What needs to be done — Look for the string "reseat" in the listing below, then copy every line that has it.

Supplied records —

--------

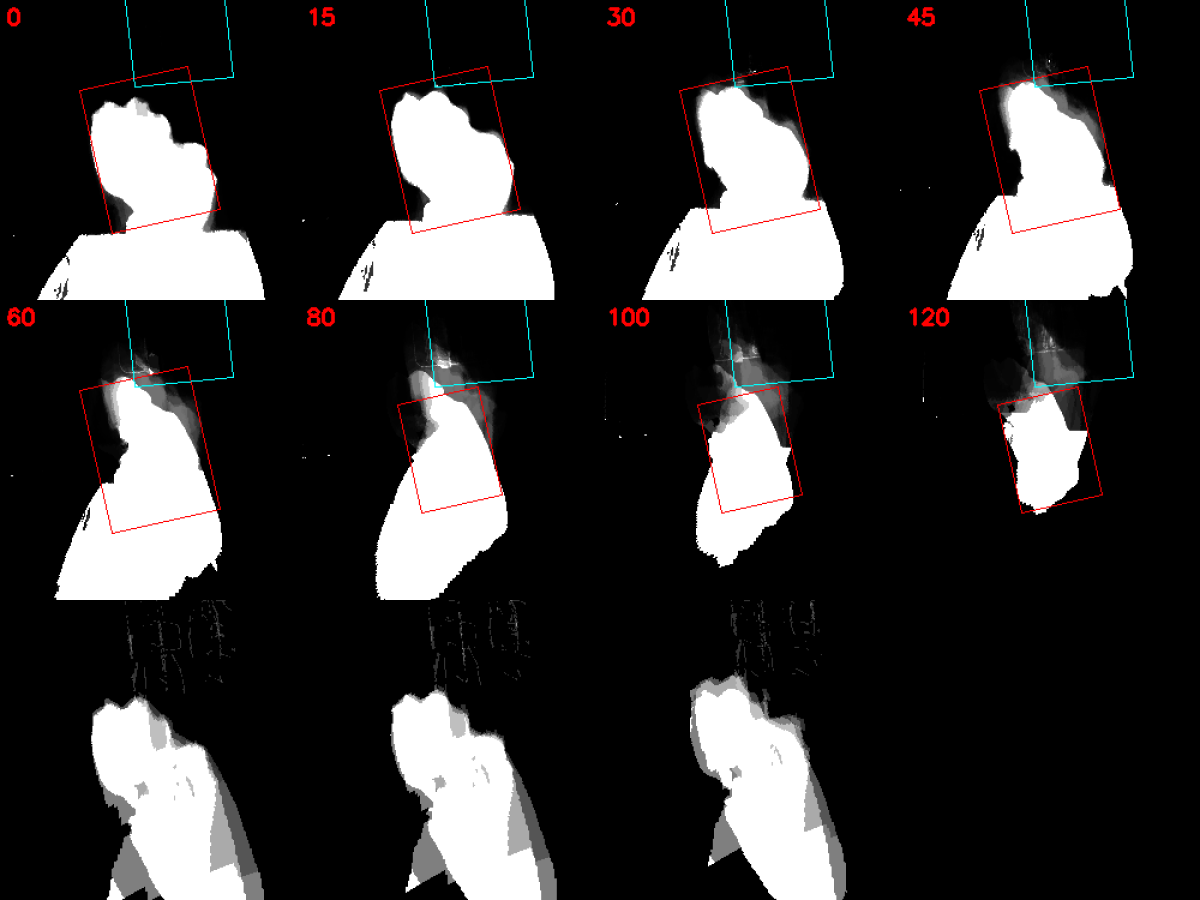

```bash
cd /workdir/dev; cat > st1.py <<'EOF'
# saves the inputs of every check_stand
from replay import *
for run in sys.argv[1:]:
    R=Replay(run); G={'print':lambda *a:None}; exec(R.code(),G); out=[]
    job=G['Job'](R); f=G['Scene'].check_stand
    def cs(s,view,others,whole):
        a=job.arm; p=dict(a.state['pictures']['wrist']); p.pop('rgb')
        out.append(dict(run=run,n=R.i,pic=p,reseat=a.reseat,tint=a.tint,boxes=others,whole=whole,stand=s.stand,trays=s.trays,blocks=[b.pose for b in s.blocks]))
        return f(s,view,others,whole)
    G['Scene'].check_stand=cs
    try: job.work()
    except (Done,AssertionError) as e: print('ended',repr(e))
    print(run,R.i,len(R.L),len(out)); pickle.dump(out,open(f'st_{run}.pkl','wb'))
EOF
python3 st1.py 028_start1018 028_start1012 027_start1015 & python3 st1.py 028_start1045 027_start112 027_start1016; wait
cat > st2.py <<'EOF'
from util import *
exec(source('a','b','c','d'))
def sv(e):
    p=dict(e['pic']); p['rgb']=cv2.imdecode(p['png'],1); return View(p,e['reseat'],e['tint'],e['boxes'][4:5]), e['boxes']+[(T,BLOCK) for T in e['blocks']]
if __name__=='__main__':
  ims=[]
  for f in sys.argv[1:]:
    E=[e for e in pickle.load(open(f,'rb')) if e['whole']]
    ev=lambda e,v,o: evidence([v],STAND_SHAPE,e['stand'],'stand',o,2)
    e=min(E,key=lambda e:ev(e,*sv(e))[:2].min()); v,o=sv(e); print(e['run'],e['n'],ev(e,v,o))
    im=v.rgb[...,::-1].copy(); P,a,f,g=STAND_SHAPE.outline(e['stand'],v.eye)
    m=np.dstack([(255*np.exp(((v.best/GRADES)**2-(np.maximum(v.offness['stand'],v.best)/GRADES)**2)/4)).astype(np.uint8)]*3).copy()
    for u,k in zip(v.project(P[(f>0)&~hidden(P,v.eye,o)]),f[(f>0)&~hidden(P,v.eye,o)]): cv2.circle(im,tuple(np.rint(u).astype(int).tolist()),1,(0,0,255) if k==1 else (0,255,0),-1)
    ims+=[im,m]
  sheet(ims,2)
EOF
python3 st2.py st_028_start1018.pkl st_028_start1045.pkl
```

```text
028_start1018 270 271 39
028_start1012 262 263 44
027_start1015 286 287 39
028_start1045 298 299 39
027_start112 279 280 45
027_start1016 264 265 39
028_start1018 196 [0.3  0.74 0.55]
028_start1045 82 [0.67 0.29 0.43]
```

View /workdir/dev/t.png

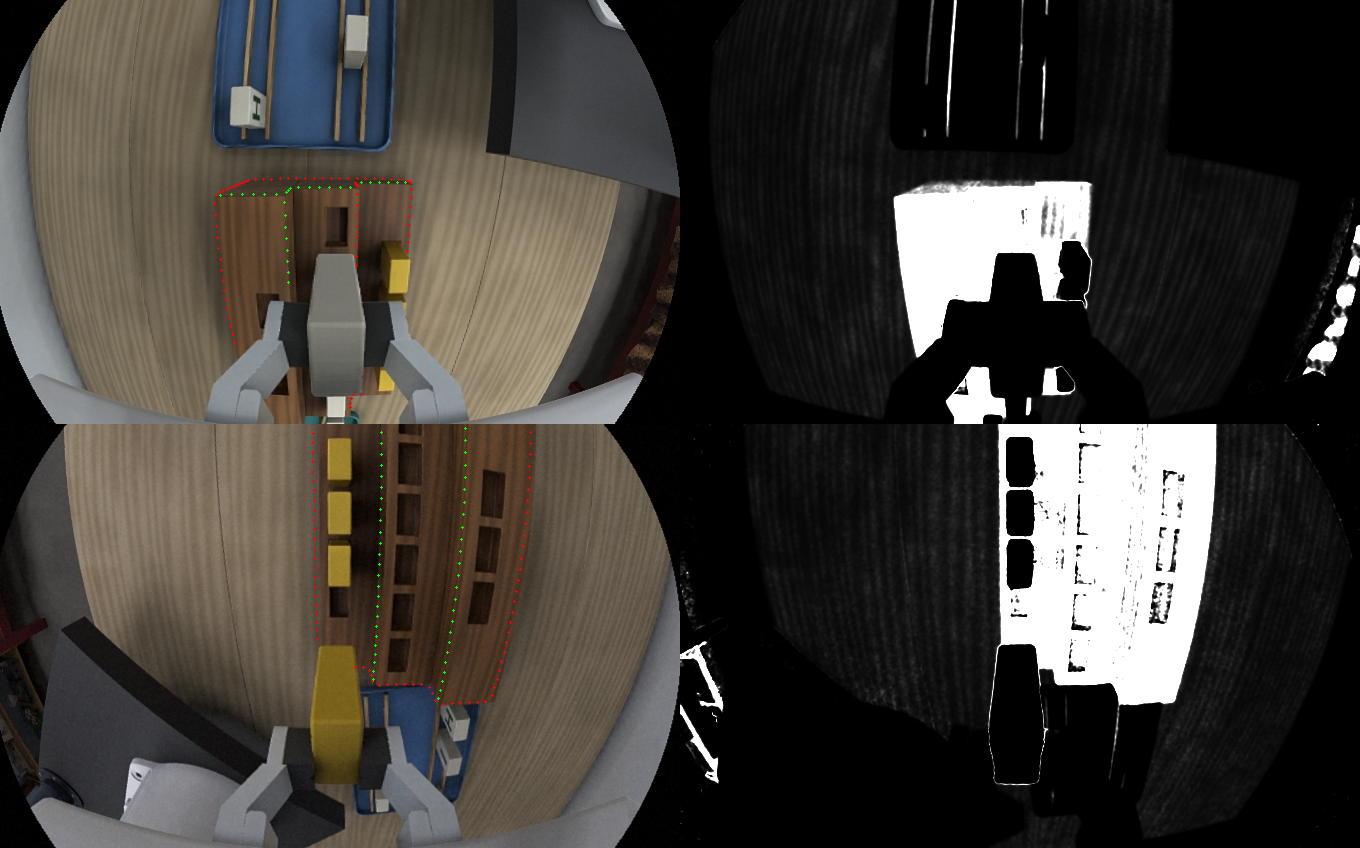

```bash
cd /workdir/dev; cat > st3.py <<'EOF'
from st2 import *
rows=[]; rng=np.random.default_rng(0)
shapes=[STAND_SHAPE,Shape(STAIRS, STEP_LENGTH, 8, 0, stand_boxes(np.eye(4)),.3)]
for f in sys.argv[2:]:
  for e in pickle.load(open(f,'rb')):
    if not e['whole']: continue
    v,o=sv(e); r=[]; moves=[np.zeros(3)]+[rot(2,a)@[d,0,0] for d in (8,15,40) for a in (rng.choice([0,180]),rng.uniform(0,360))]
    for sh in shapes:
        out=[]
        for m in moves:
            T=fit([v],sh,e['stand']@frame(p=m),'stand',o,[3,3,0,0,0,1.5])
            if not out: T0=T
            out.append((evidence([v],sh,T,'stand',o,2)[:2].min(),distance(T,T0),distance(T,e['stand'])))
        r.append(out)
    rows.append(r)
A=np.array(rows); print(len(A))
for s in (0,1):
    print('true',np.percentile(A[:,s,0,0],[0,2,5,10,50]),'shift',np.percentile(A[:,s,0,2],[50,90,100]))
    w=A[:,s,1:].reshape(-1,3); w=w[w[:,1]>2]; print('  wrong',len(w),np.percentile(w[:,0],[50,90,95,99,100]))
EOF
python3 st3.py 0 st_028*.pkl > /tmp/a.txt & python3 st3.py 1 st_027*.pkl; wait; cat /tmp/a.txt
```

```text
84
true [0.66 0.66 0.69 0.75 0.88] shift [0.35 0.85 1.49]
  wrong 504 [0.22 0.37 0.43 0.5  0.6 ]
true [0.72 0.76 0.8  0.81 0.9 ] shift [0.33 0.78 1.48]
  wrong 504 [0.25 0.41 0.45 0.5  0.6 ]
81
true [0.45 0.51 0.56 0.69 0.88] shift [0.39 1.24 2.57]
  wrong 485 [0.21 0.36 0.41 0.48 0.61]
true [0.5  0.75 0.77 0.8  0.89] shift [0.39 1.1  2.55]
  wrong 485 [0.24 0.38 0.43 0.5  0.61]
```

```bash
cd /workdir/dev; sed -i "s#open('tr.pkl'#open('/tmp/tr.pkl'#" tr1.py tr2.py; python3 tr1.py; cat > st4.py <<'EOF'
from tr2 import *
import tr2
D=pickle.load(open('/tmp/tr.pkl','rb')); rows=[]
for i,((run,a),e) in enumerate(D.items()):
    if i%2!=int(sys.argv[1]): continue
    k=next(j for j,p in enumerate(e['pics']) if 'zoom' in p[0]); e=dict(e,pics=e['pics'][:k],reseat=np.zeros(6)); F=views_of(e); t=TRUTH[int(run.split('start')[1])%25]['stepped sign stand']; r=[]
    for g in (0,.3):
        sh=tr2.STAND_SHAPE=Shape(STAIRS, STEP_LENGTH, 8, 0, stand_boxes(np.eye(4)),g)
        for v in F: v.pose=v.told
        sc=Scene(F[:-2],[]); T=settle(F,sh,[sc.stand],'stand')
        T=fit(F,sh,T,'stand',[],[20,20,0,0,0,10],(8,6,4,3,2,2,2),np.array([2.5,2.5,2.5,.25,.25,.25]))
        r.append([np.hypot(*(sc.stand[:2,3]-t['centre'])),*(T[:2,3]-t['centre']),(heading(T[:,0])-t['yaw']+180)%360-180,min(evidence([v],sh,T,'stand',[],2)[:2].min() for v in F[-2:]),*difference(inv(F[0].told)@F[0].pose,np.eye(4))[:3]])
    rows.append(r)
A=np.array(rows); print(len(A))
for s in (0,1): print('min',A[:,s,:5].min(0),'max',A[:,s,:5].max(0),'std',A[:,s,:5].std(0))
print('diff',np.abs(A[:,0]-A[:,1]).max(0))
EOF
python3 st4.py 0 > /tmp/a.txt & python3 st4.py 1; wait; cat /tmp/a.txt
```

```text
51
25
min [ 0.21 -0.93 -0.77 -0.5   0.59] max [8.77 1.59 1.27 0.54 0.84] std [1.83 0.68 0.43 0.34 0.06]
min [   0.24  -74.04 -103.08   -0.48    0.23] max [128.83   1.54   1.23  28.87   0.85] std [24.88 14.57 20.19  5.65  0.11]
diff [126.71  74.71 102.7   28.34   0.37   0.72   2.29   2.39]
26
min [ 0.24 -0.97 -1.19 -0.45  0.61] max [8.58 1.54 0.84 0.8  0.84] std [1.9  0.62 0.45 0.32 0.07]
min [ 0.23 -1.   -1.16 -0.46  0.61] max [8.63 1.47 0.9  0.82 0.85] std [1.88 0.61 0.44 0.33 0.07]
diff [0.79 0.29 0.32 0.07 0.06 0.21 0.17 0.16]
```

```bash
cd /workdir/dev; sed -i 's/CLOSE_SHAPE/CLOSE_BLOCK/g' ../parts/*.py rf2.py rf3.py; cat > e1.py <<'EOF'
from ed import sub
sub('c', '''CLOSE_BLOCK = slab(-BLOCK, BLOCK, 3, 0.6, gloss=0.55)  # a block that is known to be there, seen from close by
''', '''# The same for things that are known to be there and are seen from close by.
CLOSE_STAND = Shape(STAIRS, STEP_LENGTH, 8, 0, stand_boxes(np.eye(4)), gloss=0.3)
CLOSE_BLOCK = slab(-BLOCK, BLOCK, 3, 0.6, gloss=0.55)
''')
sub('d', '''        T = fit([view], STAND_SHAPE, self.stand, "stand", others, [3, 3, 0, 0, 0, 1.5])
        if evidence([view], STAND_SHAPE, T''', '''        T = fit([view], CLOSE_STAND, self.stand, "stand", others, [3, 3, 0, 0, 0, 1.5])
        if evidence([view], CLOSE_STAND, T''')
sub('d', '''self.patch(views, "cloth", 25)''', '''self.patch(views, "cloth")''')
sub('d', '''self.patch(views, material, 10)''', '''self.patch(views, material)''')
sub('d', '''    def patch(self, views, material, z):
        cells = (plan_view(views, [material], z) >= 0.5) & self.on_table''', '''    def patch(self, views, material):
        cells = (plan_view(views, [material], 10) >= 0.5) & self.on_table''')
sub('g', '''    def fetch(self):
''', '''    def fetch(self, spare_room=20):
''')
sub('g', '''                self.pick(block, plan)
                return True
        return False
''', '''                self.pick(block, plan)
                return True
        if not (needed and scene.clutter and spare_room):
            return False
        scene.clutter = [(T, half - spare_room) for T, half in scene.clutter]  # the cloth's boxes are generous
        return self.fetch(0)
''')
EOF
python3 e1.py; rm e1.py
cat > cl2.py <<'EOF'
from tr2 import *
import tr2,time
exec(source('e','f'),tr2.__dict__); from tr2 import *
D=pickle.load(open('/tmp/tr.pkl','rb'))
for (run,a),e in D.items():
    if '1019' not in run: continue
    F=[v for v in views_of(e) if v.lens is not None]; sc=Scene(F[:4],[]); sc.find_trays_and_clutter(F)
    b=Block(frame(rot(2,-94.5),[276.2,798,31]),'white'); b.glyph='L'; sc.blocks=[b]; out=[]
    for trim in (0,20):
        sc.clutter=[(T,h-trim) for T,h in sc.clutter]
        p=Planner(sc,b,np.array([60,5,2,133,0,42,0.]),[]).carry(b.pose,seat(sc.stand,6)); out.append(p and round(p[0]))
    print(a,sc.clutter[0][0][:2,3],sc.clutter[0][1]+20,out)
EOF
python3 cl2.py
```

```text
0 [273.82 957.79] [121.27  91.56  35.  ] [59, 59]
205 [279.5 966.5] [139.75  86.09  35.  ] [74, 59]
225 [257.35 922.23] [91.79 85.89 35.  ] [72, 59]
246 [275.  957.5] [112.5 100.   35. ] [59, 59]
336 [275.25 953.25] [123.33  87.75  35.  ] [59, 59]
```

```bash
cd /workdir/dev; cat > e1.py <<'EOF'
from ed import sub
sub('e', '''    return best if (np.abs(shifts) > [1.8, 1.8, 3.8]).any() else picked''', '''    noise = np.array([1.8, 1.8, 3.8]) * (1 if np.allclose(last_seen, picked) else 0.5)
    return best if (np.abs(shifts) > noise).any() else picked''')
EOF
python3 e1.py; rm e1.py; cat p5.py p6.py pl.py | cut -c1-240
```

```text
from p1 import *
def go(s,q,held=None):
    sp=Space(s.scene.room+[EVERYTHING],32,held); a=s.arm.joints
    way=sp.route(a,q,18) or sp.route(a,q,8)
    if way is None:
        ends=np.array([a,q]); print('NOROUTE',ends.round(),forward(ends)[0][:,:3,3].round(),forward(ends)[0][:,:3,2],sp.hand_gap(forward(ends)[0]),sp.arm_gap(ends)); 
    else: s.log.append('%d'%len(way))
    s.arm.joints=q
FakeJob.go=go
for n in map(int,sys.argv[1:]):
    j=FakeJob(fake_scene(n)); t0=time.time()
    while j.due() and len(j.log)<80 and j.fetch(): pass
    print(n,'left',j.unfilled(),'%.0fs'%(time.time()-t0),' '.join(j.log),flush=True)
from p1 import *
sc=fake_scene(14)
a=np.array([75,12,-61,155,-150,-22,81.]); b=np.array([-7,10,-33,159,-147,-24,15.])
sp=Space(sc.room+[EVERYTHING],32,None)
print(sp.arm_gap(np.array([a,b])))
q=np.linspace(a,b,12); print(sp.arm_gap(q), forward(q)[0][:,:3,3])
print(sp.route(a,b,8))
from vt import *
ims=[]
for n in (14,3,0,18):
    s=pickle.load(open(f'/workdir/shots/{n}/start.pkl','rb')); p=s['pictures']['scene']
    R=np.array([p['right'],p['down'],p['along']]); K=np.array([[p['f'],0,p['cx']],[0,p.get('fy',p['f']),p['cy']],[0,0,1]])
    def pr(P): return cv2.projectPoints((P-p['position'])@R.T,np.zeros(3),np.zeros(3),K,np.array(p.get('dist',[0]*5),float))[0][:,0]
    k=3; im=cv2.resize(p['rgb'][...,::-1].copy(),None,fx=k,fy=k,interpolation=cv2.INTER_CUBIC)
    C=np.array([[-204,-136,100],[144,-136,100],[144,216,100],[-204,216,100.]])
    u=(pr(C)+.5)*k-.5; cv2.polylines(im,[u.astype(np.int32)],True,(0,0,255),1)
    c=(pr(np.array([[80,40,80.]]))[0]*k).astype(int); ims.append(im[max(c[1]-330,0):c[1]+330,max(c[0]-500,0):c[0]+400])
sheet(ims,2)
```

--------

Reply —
        out.append(dict(run=run,n=R.i,pic=p,reseat=a.reseat,tint=a.tint,boxes=others,whole=whole,stand=s.stand,trays=s.trays,blocks=[b.pose for b in s.blocks]))
    p=dict(e['pic']); p['rgb']=cv2.imdecode(p['png'],1); return View(p,e['reseat'],e['tint'],e['boxes'][4:5]), e['boxes']+[(T,BLOCK) for T in e['blocks']]
    k=next(j for j,p in enumerate(e['pics']) if 'zoom' in p[0]); e=dict(e,pics=e['pics'][:k],reseat=np.zeros(6)); F=views_of(e); t=TRUTH[int(run.split('start')[1])%25]['stepped sign stand']; r=[]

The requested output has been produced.